Wall Street has split over “buying a downturn” in destroying the US stock market


Wall Street is strongly divided on buying declines as the US stock market is on track for its worst January since 2009.

Buying a downturn or adding stocks during downturns has proven to be a lucrative strategy since the beginning of the pandemic. Markets recovered higher and faster as monetary and fiscal policies kept lending rates close to zero and flooded the economy with money.

But while the Federal Reserve is working to curb high inflation, investors strongly disagree on how well the markets will recover this time.

“The buy-back reflex must be countered in an environment we are likely to continue to face in 2022,” said Rob Sharps, the new CEO of T Rowe Price, a fund manager who monitors assets of 1.7 trillion dollars.

Bill Gross, founder and former chief investment officer of a $ 2.2 trillion fund manager. Pimco told the Financial Times: “The buying mentality has been erased from the market.

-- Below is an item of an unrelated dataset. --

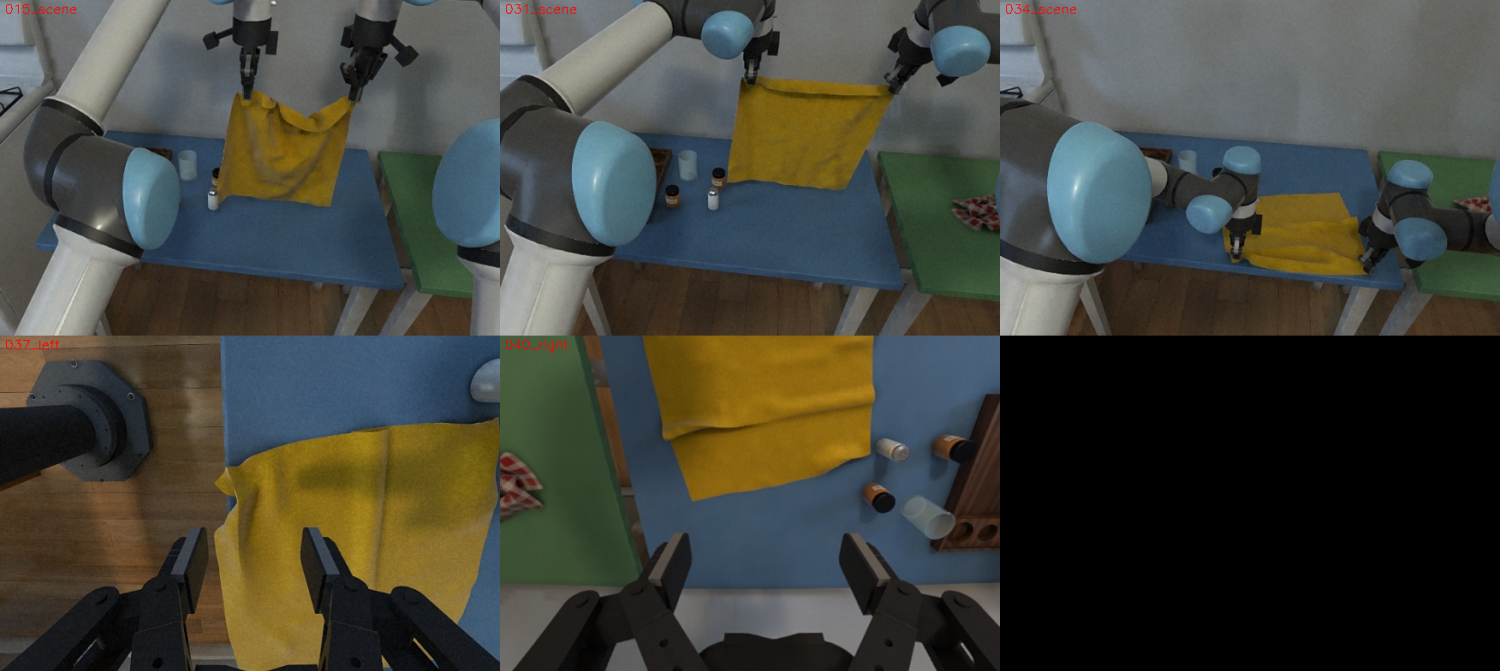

Markets began roughly by 2022, as high-value technology stocks and losing but lively names were pulled back to earth. The Nasdaq Composite Technology Index fell nearly 13 percent since the beginning of the year, while the S&P 500 index of U.S. stocks with blue chips fell 7.6 percent, even after a rally late Friday.

Shares have been booming as investors struggle with US interest rates. The Federal Reserve signaled this week that it would start raising interest rates in March, and Jay Powell, chairman, left open the prospect of an aggressive sequence of interest rate hikes during the year.

Wall Street analysts have warned: HSBC has warned investors that there are few indications that Powell will step in to support the falling market, while Jeffries said the more the Fed tightens, the more optimism the markets will question.

“Any environment in which there is a reversal of monetary policy adjustment makes it difficult to expect that returns will be stable and that it is definitely the right thing to do to buy any withdrawal,” Sharps said in an interview with FT.

Others, however, pounce on the retreats. Billionaire Bill Ackman, head of the hedge fund Pershing Square, said this week that his group had bought more than 3.1 million shares of Netflix after the price of the video streaming company fell.

“Many of our best investments came when other investors with short-term horizons dumped great companies at prices that look extremely attractive when one has a long-term horizon,” Ackman said in a letter published Wednesday.

Jonathan Gray, president of Blackstone, said earlier this week that “the market is changing and the average value of Nasdaq shares is falling by more than 40 percent [from last year’s all-time high] can create opportunities “for the manager of private investment and alternatives with $ 881 billion in assets.

And Ark Invest’s Katie Wood, whose once-leading technology equity portfolio has fallen 27 percent since early 2022, said this week that “innovation is on sale” after asset prices fell.

Analysts note that sales this month were not simply driven by concerns about interest rates, but by fundamental factors as companies trading at high valuation rates began to look more uncertain.

Gross said that as the Fed’s policies tighten, investors, especially new ones who have only experienced a bullish market, will shy away from buying stocks down the road “in what we are beginning to see as a bear market.”